A sample of libraries using Niche Academy as part of their own library education and library marketing plan.
The Power of Beautiful - A Fresh Look at Library Marketing
Library marketing, and library resource promotion made easy. Simple steps and an introduction to some free and highly effective tools.
I should start out by telling you that I'm not a graphic designer or an artist of any kind. I'm not a trained marketer either. I have an MA not an MBA or an MFA. I don't know much about color theory and mostly wouldn't recognize a golden mean ratio unless you pointed it out to me. So why am I, of all people, proposing to tell you something about beautiful library marketing?
Simply this--I've found some tricks that have let me create some fairly effective library marketing material. So if I can do it, you should conclude, certainly you can too. Read on and judge for yourself.
To keep this simple, I'm going to organize my tricks as 5 sequential steps.
Step 1: Start with a resource
Your goal is to increase the visibility and the utilization of something the library has to offer. Maybe it's a library class or program, maybe it's an electronic resource. Whatever it is, your library offering isn't going to speak for itself. Without effective library marketing, most people just won't know about or see the value in what the library offers. And tell me you don't see that scenario all too often. I do.
So the first step is to simply choose one thing you want to promote. In marketing terms, your library has a "brand". It is the sum of the feelings, ideas, and impressions your patrons (customers in marketing terms) have about the library. When you deliberately set out to market a library resource, you are helping to shape your library brand.
Step 2: Find an image
Find an image that is in some way related to the resource you want to promote. This relationship to the resource doesn't have to be very strong. If it's an electronic resource, having a computing device somewhere in the picture, for example, may be sufficient. What matters much more, is that the image be beautiful. It needs to somehow trigger a positive emotional response. My own taste inclines towards images that feature warm natural light. Pay attention to your audience, though, and let their responses be your guide to what's beautiful.
The really good news is that there are a lot of great places to find beautiful pictures online. Here are just a handful of some of the great places to look--note that all of the ones listed here are free.
- Google Images If you're concerned about the copyright associated with an image you find on Google Images, you can filter your search to only present images that are labeled for re-use.
- Flickr Also has a copyright search filter.
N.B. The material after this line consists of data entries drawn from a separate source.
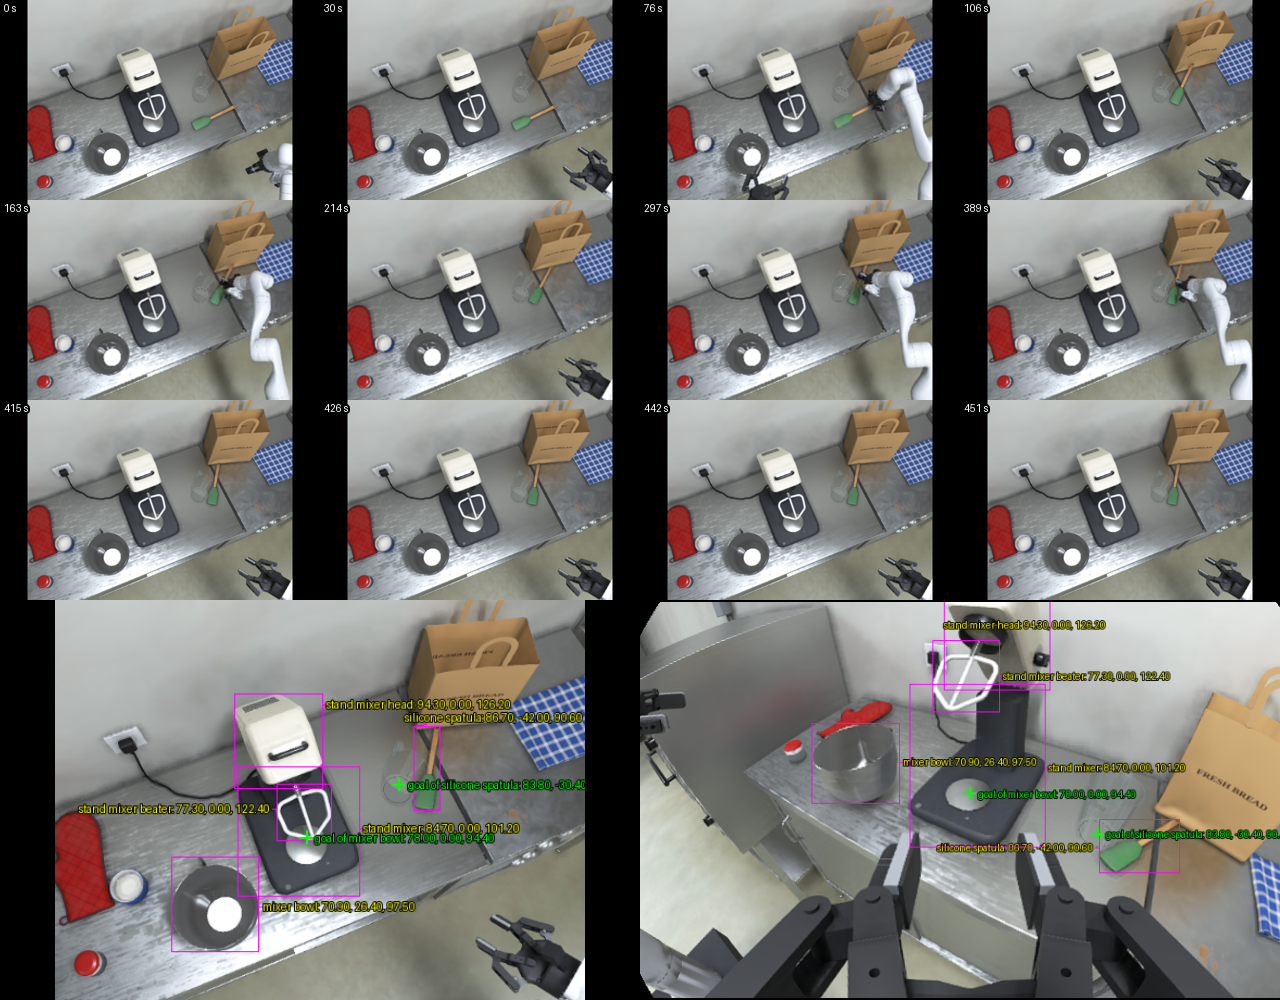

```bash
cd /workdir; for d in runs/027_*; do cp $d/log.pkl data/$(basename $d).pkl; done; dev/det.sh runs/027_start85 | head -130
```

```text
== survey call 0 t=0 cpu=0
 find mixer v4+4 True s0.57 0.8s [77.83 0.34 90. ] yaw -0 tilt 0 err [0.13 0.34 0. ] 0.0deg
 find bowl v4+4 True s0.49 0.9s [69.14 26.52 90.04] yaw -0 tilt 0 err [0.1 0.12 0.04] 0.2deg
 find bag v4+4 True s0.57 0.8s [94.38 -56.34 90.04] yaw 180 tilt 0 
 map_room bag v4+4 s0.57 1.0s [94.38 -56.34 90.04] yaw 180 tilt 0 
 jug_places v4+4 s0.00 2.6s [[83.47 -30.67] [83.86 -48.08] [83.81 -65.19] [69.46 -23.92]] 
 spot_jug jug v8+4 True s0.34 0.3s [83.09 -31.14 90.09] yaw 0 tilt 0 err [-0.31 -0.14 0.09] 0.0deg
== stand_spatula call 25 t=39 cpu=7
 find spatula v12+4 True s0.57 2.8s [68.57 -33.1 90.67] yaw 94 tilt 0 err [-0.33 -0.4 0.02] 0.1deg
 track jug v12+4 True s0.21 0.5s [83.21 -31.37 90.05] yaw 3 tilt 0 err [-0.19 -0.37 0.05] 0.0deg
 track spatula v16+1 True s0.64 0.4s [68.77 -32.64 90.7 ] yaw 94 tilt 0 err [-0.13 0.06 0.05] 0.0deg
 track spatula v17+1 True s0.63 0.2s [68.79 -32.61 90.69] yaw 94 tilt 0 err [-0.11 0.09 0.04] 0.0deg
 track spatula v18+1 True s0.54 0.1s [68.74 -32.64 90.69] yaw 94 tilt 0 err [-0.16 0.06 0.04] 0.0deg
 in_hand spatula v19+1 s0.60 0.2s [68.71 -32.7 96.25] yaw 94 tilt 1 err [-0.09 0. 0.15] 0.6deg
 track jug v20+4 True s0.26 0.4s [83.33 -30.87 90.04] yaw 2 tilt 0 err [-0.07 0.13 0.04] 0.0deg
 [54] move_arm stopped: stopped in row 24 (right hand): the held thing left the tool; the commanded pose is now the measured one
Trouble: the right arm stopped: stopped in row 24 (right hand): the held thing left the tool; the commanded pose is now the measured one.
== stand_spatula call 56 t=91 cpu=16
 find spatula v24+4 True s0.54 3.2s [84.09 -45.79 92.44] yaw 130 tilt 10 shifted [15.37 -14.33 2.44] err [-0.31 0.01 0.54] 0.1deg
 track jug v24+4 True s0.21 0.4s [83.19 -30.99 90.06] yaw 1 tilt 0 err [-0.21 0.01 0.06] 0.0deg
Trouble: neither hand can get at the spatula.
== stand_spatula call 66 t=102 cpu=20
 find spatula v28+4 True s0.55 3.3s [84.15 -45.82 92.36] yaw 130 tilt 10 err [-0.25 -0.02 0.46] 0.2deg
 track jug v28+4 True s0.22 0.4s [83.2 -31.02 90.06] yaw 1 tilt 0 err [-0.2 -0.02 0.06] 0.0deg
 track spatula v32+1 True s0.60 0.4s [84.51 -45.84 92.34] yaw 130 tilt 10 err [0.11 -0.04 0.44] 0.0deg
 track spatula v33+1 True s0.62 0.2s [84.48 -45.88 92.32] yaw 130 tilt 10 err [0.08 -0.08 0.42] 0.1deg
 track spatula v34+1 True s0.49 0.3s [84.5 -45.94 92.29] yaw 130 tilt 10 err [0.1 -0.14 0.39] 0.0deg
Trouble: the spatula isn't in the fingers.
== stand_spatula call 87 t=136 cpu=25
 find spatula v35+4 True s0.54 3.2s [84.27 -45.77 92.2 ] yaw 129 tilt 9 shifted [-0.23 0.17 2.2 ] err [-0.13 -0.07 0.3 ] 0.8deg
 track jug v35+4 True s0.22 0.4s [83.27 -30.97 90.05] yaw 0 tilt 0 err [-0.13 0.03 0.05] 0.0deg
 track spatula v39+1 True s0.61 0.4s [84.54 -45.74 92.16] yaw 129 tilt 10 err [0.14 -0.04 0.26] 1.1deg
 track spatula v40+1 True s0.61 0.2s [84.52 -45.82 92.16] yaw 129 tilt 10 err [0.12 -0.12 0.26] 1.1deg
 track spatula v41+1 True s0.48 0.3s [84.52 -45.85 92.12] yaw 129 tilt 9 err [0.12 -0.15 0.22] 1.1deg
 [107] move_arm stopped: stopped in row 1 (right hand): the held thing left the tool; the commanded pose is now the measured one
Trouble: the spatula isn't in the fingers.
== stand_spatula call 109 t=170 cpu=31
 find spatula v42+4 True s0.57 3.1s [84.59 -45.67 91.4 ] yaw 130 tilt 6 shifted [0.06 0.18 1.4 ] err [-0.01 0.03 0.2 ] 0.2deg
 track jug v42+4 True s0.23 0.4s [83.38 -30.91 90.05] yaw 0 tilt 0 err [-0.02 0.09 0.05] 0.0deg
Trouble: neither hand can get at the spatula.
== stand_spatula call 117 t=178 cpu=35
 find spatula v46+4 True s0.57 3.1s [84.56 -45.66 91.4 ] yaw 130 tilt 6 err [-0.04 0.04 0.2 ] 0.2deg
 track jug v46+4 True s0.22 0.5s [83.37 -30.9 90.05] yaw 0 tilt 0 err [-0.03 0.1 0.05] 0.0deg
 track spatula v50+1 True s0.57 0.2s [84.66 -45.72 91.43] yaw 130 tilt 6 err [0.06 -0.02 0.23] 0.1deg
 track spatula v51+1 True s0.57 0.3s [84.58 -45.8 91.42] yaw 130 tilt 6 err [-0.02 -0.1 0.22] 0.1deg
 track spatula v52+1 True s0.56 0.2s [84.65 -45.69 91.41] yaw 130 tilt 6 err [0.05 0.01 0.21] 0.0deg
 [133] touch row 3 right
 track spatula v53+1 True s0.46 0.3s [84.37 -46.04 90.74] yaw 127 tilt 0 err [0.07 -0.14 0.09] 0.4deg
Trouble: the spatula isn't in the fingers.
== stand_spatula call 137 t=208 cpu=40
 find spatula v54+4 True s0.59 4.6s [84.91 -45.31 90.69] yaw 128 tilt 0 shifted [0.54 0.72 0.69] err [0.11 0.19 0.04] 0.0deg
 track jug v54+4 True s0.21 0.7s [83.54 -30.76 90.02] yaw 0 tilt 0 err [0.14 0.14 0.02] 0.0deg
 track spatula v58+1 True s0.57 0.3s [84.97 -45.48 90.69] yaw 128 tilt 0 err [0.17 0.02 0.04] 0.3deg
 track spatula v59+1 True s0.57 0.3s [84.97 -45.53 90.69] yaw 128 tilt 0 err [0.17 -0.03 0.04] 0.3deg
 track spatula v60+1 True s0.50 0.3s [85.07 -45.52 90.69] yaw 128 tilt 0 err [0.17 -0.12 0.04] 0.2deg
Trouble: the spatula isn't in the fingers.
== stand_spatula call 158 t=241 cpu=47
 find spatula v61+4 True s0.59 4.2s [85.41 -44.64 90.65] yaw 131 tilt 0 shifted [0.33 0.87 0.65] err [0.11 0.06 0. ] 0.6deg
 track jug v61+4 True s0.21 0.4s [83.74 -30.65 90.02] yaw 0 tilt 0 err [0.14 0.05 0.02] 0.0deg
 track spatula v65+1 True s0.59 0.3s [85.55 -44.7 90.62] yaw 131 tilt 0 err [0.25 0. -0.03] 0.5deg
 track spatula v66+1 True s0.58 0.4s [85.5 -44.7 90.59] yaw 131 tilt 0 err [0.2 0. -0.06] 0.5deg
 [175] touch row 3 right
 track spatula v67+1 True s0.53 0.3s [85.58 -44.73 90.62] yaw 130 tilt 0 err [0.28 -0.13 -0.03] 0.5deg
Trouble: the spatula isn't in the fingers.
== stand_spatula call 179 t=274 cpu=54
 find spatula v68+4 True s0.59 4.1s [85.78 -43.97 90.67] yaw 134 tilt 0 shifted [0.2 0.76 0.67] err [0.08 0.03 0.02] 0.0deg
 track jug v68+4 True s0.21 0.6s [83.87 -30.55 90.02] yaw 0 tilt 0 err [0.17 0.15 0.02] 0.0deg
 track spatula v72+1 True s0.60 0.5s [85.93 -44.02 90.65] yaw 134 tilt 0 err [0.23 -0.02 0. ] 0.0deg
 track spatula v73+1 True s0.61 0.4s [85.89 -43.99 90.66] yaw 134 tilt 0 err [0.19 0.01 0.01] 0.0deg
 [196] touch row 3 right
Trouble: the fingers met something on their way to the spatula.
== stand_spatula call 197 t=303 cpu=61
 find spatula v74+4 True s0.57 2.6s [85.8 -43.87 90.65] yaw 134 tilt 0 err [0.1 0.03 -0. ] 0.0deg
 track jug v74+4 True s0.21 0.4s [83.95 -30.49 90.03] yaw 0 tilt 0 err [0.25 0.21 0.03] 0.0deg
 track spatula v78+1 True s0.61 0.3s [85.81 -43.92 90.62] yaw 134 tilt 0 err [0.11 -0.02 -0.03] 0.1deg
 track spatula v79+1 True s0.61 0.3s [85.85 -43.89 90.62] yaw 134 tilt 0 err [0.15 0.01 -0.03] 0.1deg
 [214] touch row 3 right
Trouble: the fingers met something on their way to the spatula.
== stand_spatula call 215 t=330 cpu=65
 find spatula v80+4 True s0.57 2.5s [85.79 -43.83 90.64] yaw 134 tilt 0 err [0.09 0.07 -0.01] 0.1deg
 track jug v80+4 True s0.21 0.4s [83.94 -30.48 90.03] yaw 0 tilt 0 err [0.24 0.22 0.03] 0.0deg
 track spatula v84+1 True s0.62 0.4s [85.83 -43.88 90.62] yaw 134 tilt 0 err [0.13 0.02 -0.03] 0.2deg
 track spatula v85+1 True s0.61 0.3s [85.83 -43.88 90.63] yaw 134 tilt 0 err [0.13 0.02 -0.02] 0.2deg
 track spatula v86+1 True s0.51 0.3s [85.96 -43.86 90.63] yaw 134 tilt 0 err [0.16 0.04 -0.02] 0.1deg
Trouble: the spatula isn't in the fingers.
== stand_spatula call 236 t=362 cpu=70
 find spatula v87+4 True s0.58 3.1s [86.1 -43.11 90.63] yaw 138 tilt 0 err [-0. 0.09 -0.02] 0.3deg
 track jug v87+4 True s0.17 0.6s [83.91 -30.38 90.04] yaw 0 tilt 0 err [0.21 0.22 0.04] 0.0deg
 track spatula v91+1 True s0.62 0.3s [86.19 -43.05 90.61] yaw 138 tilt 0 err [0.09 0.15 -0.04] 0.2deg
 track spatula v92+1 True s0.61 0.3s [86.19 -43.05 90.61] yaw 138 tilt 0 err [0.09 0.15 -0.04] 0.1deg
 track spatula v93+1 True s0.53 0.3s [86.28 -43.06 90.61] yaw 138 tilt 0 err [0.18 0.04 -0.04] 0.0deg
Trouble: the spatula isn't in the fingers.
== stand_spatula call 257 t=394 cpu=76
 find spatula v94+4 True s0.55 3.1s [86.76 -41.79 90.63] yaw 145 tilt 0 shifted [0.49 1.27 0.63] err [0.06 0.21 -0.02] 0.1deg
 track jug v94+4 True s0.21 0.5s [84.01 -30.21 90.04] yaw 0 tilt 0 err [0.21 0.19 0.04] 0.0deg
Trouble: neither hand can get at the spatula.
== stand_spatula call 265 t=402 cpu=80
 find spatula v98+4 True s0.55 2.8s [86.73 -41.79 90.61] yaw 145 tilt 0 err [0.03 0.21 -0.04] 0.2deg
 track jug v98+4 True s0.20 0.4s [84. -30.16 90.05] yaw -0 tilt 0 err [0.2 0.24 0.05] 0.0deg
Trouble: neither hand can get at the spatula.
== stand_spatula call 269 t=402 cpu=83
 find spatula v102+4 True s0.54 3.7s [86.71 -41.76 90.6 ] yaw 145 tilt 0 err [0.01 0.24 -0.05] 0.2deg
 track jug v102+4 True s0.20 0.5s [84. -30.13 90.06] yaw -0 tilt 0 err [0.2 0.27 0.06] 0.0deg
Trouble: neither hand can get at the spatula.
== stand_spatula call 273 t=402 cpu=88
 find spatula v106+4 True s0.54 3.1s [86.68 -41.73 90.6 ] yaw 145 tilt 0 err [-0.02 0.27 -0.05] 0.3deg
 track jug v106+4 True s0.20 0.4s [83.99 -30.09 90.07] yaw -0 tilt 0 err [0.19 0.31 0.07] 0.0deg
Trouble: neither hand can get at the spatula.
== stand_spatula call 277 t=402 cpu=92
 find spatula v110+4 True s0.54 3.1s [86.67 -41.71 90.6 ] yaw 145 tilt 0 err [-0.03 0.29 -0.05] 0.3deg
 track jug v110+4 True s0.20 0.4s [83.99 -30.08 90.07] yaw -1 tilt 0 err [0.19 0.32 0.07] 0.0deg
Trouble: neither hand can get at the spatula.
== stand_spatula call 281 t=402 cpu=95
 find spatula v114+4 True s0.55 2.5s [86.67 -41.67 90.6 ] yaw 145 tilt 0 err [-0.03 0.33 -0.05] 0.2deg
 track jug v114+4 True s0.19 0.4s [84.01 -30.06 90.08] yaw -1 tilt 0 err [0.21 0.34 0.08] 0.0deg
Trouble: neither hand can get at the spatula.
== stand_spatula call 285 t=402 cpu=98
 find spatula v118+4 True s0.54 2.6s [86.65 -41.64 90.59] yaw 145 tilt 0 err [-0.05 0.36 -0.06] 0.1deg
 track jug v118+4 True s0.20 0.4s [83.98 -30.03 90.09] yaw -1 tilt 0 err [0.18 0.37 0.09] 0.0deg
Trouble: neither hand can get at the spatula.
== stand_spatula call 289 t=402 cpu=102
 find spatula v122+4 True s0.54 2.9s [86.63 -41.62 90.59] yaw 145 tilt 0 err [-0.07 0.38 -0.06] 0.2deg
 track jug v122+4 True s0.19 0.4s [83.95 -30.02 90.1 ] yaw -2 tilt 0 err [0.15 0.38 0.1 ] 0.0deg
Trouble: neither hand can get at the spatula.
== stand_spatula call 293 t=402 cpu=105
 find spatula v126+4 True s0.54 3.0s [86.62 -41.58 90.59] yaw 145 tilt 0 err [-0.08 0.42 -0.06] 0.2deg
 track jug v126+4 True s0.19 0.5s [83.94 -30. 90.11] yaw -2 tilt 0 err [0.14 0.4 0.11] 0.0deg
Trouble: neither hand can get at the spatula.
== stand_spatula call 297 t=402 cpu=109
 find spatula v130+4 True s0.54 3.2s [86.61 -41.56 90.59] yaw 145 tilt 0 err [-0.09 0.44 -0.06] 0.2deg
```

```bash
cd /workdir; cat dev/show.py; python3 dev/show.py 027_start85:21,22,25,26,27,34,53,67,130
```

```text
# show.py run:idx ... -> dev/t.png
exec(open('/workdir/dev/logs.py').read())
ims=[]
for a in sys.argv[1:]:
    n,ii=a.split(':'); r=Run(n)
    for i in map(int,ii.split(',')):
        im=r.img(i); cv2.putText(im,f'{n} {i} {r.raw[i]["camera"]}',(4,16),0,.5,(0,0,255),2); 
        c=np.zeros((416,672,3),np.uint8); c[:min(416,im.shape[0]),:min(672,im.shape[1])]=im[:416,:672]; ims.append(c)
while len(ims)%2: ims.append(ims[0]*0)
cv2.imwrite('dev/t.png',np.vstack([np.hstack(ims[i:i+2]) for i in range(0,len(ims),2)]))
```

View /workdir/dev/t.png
- Bing Images Also offers a copyright search filter.
- Pixabay.com Free stock photos, vectors, and illustrations.
- FreeImages.com Free photos and illustrations
Step 3: Size the image for your context
My favorite tool for this step and the next one is Canva.com. Canva is a free online graphic design tool. It lets you upload your own images to include in a design as well as offering over a million stock photos that you can download for $1 each under a single use licenses.
Whenever you create a new design in Canva, the first step is to choose a height and width. They have a number of standard sizes available to choose from including standard paper sizes and the optimal dimensions for Facebook, Twitter, Instagram, and Pinterest. When you set height and width specifically for a given context, you ensure that your image won't get clipped or distorted in ways you don't like.
When you download a design you've created in Canva, Canva also makes sure that the file size (in bytes) of your image is not too large. This saves you from posting an image to your website, for example, that will make the page slow because it takes so long to load your huge image. This is a very common problem for novice graphic designers like myself.
Step 4: Add text
A beautiful image will attract attention. A bit of added text will direct that attention where you really want it. In as few words as possible, you want to accomplish two things:
- let your target audience know that the library has something interesting to offer and
- prompt them to take action
Size and place your text with the image so that it doesn't detract from the attention grabbing power of your image. To make the text easy to read, you may want to place a solid color or semi-transparent background shape behind the text. Here, again, Canva shines because it makes this really easy to do.
Step 5: Recycle
Once you've gone to the trouble of creating an image and thinking of the text to go with it, use it again. If you sent an image as part of an email, post the same message on Facebook, find a place for it on your website, or put it on a tent card. You will, of course, want to size the image appropriately for each context where you use it. With a tool like Canva, though, this is a matter of a few minutes, not a total reinvention.
Recycling images in this way saves you time and has the added benefit of increasing recognition with your target audience. Seeing the same graphic in multiple contexts makes it more likely that your audience will remember the message and become interested enough to take action.
So there you have it. Nothing described above is difficult or expensive or impractical--just a few ideas, I hope, you'll find worth a try.